La obsesión compulsiva del origen del otro se ha vuelto un reflejo instintivo porque se ha "esencializado" la propia identidad de los naturales de la comunidad de acogida. La versión caricaturesca de esta perversión se vio con el debate en Francia en torno a la identidad nacional. Este debate fracasó, demostrando que la mayoría del pueblo no estaba lista para seguir a los hechiceros politiqueros que pretendían conseguir una fórmula química de la esencia de la identidad francesa.
Además, sabemos que los nacionalismos populistas de los años treinta tuvieron éxito precisamente porque en un contexto de crisis pudieron transformar la cuestión social en identitaria.
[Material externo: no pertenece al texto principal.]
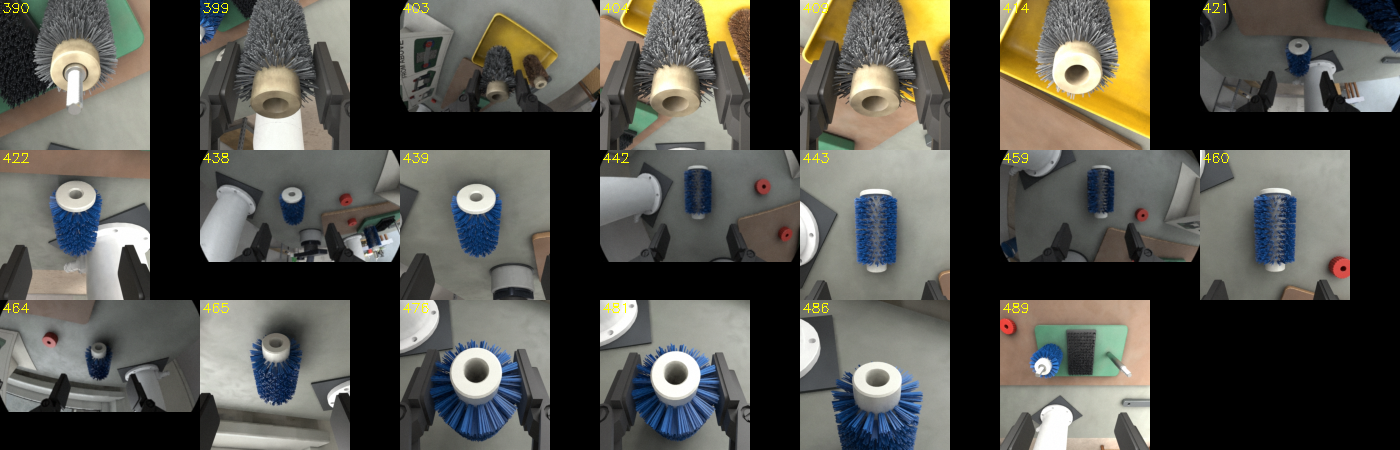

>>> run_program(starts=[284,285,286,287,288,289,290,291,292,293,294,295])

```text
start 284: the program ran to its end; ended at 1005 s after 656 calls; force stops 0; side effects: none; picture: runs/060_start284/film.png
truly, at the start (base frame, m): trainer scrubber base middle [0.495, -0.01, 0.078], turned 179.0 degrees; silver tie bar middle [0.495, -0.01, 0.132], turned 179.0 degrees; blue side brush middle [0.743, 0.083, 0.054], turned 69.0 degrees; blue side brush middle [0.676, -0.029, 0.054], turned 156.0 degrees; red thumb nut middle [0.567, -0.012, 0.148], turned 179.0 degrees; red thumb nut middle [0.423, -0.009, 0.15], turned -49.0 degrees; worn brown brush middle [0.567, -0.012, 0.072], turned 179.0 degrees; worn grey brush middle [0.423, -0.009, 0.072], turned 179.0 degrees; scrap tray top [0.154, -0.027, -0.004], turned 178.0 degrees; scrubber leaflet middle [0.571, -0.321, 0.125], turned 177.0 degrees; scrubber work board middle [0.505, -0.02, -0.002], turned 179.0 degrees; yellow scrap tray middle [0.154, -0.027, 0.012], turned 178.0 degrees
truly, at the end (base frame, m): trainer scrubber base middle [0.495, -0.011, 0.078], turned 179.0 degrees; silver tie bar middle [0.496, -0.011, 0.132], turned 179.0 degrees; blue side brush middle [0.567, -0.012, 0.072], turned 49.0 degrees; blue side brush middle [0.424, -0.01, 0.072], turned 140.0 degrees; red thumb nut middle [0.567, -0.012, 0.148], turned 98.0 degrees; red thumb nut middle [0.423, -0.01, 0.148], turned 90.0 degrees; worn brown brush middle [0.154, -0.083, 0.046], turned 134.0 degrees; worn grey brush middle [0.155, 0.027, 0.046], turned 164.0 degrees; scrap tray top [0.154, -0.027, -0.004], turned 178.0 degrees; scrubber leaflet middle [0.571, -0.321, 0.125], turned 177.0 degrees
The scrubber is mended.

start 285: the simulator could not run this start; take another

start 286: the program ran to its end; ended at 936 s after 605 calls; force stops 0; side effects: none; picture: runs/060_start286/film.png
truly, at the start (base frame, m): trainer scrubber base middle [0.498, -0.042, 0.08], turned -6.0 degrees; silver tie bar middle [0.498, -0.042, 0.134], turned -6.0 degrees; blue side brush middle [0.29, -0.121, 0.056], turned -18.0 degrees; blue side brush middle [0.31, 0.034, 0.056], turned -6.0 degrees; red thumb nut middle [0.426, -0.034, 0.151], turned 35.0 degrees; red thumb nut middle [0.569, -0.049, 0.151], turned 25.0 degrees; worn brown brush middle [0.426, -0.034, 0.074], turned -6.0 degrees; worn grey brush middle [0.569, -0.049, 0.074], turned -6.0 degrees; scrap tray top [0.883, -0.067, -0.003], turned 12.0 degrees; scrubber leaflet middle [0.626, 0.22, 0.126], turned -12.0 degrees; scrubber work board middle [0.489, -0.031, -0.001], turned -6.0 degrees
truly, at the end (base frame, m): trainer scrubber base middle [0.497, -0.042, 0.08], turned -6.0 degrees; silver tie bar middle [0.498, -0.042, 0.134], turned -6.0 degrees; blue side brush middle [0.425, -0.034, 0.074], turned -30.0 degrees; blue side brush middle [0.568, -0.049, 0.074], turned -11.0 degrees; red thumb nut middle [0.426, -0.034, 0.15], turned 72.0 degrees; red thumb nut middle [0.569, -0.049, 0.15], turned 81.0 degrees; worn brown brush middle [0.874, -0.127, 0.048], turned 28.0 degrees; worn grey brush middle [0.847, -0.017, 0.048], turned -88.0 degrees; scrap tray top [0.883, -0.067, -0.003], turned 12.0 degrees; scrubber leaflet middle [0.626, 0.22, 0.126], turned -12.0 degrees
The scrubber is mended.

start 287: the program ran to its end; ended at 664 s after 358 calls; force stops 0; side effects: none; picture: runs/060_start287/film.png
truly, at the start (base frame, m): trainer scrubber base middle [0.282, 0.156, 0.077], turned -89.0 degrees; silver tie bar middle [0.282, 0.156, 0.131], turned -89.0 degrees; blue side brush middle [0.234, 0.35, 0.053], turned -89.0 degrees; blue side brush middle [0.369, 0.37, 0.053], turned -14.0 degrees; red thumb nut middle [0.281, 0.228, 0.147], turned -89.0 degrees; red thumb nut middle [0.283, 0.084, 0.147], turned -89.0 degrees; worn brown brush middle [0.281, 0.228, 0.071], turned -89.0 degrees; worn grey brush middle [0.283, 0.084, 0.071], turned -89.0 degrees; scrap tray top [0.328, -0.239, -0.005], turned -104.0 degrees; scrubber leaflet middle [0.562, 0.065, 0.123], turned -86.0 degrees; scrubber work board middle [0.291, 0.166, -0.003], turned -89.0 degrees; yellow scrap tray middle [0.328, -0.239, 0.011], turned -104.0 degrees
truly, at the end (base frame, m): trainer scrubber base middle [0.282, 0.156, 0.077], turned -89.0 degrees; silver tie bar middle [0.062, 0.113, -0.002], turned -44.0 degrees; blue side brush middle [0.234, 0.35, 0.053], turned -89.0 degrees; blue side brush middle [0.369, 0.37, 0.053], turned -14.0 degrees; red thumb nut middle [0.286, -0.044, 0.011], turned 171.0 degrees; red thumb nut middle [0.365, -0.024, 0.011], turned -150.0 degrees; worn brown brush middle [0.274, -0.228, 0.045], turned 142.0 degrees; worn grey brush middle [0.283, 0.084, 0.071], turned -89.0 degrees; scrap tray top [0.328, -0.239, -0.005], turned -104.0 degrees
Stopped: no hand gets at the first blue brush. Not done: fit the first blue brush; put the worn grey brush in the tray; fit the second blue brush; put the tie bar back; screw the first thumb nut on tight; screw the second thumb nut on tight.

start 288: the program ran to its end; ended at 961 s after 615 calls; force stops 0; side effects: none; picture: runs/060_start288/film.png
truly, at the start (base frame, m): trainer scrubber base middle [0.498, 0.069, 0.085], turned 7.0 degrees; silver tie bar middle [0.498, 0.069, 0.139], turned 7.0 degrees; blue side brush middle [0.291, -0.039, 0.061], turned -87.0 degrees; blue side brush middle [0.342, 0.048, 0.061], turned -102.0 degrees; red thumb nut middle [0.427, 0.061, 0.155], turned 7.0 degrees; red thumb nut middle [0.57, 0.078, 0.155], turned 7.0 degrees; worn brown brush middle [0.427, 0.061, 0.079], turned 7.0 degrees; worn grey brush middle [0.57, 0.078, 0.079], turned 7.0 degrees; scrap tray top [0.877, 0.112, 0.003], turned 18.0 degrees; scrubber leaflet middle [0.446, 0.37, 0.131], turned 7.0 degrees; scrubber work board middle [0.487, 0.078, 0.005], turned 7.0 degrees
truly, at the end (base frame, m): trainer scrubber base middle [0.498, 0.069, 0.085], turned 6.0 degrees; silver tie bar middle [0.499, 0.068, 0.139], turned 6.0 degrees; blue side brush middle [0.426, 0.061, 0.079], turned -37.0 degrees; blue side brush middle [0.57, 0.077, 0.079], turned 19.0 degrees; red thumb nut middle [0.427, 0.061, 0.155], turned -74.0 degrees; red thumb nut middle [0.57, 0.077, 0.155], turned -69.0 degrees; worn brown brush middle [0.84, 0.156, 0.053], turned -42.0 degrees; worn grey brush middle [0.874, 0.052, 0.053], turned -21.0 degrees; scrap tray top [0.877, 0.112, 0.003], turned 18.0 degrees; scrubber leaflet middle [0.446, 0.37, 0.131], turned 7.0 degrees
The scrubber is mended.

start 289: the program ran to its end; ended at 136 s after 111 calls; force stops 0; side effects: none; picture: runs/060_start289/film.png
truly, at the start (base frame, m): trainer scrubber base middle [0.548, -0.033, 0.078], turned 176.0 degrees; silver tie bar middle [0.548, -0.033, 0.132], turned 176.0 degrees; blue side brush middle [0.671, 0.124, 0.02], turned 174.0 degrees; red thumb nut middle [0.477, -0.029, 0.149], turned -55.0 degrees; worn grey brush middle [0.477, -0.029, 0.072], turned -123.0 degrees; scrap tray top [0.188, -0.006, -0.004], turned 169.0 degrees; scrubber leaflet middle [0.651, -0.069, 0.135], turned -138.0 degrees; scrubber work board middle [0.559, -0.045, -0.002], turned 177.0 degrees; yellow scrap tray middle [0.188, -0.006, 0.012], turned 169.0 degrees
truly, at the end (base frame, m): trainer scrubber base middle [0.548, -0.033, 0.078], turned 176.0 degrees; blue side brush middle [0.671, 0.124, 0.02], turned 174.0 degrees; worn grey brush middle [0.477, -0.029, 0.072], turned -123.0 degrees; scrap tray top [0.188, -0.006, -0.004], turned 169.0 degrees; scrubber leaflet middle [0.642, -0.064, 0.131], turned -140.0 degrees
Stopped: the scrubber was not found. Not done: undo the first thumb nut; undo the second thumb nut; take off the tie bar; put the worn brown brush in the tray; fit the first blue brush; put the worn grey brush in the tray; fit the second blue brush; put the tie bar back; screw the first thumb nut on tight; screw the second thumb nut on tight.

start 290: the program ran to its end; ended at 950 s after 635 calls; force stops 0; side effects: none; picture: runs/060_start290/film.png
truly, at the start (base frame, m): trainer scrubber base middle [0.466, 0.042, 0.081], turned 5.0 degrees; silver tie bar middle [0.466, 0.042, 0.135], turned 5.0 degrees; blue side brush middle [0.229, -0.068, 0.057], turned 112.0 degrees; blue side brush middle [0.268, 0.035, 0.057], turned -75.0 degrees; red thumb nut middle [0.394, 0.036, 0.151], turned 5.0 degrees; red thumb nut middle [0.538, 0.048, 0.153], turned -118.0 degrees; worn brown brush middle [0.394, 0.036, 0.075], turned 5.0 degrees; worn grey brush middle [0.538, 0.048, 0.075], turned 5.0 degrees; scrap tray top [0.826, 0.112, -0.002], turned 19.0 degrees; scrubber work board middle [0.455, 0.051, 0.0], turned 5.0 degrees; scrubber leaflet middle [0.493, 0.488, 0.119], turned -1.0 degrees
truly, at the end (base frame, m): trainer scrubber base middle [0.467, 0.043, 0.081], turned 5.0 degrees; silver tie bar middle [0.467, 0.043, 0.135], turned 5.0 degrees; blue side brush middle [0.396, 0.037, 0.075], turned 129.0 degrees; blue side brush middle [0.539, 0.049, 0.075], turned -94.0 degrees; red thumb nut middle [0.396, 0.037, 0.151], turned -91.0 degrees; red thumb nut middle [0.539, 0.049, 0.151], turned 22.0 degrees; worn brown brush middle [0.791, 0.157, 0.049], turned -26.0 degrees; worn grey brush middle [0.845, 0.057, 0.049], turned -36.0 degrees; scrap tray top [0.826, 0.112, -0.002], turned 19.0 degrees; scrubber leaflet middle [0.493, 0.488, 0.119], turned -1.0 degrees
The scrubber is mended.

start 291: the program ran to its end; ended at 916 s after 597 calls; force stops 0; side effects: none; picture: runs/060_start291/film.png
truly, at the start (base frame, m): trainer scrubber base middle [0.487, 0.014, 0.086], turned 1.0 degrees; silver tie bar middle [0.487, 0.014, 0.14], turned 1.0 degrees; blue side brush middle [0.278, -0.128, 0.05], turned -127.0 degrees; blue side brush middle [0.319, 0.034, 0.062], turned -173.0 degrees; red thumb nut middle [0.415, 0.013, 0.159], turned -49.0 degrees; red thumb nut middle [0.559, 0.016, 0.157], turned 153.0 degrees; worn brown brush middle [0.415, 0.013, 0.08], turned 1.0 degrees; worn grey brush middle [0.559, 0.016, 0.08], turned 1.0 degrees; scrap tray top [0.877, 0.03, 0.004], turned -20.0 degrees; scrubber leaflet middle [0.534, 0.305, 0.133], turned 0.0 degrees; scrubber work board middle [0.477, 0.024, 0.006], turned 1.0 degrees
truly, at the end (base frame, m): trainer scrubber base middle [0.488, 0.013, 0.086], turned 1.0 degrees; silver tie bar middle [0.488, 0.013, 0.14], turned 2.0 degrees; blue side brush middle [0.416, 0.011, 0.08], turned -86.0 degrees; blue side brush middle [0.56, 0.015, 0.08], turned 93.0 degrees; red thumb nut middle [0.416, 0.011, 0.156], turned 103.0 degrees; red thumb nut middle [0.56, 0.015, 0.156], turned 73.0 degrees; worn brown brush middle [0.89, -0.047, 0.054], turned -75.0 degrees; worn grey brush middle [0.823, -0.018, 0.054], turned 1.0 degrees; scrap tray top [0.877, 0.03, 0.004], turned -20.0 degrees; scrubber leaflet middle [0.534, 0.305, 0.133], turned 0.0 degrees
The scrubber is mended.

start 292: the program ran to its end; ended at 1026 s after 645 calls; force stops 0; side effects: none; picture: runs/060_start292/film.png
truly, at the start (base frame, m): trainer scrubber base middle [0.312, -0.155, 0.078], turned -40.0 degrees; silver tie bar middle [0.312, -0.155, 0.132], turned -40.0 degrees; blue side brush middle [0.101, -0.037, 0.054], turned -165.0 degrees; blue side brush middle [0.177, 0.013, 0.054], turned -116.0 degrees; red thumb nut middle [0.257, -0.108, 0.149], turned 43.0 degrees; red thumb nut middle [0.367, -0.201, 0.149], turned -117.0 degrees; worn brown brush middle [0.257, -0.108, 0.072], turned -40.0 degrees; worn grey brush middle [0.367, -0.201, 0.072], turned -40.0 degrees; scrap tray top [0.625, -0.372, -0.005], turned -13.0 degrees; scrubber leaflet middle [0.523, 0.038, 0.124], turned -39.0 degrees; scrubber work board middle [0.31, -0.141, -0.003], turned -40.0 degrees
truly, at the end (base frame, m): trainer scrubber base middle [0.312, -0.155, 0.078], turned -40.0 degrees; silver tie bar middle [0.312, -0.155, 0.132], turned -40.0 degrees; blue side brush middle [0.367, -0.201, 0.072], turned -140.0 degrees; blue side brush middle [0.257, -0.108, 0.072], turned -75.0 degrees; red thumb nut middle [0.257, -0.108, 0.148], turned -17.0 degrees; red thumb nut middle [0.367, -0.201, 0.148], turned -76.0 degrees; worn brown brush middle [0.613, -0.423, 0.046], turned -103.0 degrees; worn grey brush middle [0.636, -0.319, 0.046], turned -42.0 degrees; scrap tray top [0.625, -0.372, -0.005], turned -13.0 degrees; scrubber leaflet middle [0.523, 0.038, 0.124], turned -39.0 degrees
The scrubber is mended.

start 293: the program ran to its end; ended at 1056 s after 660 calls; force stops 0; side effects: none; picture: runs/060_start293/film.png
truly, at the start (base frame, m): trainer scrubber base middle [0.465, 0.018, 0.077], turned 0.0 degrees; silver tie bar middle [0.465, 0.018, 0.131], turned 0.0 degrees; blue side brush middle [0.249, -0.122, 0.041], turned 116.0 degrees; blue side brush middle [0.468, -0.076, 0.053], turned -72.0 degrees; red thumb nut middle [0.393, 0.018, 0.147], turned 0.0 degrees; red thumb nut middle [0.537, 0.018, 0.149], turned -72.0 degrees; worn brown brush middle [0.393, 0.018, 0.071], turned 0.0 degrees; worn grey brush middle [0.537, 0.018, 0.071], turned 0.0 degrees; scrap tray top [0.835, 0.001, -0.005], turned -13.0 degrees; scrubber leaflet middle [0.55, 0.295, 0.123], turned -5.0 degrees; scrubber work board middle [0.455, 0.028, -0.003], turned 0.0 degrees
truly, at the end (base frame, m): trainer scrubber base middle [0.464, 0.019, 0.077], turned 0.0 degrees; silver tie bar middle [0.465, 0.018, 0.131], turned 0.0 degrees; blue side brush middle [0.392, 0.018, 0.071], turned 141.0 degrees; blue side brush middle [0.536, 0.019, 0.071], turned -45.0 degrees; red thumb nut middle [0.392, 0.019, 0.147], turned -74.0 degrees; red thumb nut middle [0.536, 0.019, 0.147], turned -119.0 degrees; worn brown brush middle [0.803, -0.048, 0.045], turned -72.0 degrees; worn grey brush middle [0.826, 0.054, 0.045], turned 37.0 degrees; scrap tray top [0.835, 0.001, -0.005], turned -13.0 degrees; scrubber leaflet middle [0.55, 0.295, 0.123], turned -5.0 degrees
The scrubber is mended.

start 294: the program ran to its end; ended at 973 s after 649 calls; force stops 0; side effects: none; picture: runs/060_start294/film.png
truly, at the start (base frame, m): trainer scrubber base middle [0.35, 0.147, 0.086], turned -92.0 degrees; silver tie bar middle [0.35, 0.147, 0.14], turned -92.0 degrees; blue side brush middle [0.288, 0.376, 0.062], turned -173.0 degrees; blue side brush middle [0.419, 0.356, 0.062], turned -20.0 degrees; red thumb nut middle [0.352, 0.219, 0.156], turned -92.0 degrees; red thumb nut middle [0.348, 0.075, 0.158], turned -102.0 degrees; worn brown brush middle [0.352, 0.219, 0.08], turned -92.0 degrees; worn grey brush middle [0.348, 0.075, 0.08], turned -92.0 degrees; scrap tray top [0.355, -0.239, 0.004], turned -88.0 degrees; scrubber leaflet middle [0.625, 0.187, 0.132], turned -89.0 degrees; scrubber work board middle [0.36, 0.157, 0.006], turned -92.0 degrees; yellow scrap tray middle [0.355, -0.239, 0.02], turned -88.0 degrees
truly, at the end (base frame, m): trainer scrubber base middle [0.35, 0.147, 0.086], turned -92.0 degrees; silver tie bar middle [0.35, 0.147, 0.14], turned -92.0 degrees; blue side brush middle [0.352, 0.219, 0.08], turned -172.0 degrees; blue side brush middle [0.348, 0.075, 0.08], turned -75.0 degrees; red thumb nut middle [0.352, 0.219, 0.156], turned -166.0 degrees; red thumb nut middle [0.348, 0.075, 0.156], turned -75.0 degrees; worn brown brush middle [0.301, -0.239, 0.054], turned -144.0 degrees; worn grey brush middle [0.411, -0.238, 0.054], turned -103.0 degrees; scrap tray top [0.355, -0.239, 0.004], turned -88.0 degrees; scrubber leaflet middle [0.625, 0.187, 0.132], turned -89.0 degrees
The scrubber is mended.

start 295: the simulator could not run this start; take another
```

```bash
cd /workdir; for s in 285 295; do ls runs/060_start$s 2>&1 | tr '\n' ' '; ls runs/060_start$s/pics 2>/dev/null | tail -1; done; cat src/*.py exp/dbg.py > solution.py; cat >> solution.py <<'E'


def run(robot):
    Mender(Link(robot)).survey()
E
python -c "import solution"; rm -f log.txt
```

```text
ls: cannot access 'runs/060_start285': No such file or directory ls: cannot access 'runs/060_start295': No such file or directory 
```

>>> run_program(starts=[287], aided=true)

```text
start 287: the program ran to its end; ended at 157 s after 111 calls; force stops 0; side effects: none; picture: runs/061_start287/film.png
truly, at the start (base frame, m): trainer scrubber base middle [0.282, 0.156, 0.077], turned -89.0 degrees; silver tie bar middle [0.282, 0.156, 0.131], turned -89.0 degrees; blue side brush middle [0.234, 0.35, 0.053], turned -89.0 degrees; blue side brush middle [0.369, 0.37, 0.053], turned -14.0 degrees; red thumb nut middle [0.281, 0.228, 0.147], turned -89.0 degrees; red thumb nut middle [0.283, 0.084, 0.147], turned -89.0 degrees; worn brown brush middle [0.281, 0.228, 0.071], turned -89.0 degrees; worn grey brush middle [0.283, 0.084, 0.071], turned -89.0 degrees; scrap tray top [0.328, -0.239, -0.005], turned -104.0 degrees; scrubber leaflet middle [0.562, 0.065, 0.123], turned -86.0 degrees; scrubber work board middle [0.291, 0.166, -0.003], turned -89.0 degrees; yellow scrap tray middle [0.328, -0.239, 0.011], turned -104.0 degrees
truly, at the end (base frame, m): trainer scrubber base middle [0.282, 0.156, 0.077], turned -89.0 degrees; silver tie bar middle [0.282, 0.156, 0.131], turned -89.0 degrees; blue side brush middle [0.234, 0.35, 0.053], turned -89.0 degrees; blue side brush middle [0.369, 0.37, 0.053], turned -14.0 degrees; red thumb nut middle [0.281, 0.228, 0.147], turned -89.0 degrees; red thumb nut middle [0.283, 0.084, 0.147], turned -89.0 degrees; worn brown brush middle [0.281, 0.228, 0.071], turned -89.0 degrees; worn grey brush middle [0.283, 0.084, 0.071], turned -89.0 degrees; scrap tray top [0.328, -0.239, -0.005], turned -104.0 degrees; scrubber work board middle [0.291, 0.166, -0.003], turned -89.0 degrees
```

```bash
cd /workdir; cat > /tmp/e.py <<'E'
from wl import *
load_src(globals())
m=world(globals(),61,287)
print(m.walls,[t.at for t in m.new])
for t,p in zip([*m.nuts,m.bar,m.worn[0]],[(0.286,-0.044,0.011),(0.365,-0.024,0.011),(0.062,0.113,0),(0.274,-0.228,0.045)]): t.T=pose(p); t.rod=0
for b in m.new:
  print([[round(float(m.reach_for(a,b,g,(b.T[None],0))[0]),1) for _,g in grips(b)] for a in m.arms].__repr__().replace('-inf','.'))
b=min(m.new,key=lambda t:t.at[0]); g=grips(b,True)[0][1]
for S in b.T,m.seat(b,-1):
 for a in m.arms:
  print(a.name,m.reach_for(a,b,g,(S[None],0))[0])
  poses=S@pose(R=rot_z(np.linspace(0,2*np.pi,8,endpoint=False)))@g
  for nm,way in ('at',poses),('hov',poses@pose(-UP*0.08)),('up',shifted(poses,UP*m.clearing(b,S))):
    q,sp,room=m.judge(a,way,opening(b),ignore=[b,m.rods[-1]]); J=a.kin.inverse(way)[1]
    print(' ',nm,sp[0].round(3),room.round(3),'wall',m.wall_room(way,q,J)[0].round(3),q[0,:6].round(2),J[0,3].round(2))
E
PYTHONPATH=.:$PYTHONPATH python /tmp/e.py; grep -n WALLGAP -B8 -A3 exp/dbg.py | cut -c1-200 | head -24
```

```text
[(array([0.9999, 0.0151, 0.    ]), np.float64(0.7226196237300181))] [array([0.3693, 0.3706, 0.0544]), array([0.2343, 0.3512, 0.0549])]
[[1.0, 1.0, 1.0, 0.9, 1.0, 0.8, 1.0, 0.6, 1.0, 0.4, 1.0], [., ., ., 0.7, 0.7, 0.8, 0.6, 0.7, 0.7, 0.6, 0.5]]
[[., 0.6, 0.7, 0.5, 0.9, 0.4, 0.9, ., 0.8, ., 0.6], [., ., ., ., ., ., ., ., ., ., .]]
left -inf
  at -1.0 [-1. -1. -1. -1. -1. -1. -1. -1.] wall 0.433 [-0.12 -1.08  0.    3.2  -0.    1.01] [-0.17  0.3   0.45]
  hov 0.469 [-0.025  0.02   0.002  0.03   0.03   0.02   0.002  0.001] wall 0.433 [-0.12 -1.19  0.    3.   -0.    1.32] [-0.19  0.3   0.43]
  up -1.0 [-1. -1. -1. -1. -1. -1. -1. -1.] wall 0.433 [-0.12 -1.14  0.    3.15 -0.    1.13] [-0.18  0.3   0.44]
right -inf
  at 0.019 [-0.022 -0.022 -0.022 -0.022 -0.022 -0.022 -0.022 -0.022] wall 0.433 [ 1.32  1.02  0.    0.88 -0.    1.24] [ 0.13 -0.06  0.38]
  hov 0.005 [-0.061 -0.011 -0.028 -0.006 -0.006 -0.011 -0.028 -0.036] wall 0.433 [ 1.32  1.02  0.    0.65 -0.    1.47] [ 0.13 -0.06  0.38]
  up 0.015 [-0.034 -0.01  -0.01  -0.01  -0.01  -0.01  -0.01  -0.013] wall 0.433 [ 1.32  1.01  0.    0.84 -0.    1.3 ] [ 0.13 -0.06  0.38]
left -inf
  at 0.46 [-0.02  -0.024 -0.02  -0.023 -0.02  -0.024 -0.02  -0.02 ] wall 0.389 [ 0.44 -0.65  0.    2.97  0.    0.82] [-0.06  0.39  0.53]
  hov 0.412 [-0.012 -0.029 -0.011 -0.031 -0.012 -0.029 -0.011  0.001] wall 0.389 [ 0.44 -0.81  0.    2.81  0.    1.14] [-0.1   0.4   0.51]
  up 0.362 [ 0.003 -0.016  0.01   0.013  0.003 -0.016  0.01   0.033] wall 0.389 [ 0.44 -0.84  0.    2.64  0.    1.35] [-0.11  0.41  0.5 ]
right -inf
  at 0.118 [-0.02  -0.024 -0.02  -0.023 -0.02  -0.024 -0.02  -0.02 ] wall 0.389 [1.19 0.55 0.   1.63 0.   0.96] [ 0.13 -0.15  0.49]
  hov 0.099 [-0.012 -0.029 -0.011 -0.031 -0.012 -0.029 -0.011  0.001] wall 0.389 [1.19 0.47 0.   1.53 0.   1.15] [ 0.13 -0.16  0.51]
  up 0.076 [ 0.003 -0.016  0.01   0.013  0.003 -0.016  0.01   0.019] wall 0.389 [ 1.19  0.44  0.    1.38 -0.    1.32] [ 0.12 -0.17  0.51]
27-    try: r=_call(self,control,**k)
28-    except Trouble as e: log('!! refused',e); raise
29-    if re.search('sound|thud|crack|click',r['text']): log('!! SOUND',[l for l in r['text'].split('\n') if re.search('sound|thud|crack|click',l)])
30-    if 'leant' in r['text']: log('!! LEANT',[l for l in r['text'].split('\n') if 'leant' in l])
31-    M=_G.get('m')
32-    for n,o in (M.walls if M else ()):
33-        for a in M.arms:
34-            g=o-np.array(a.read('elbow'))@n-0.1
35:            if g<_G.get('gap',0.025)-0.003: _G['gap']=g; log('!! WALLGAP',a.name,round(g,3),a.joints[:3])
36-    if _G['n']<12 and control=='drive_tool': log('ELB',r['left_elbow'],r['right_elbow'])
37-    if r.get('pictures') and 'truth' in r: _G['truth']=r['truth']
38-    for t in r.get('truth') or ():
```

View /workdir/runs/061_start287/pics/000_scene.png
Aunque la reflexión teórica sobre esta transmutación está desarrollada, es siempre un interrogante abismal saber por qué las masas se vuelven casi locas cuando entran en la problemática identitaria. Locas de odio al no idéntico, de amor a sí mismas. Probablemente porque la identidad es una pasión, no una mera razón.
Felizmente no estamos en esa situación en Cataluña, pero la amenaza existe, y se va a incrementar con la crisis económica. Es que tenemos la siniestra impresión de que ya hemos visto la película sobre los años treinta que se está estrenando ahora en Europa.
Se conocen las razones racionales del auge nacionalista en las elecciones catalanas: el rechazo del Tribunal Constitucional al Estatuto, la incapacidad de los socialistas catalanes de ofrecer un nuevo proyecto creíble, la demagogia experimentada en Cataluña para fomentar un supernacionalismo español echando el muerto a los inmigrantes, los problemas socioeconómicos planteados por la crisis, la dificultad de relacionar, en el mundo vivido, los rasgos culturales identitarios de los inmigrantes con el tejido humano catalán, y seguramente otras mil razones.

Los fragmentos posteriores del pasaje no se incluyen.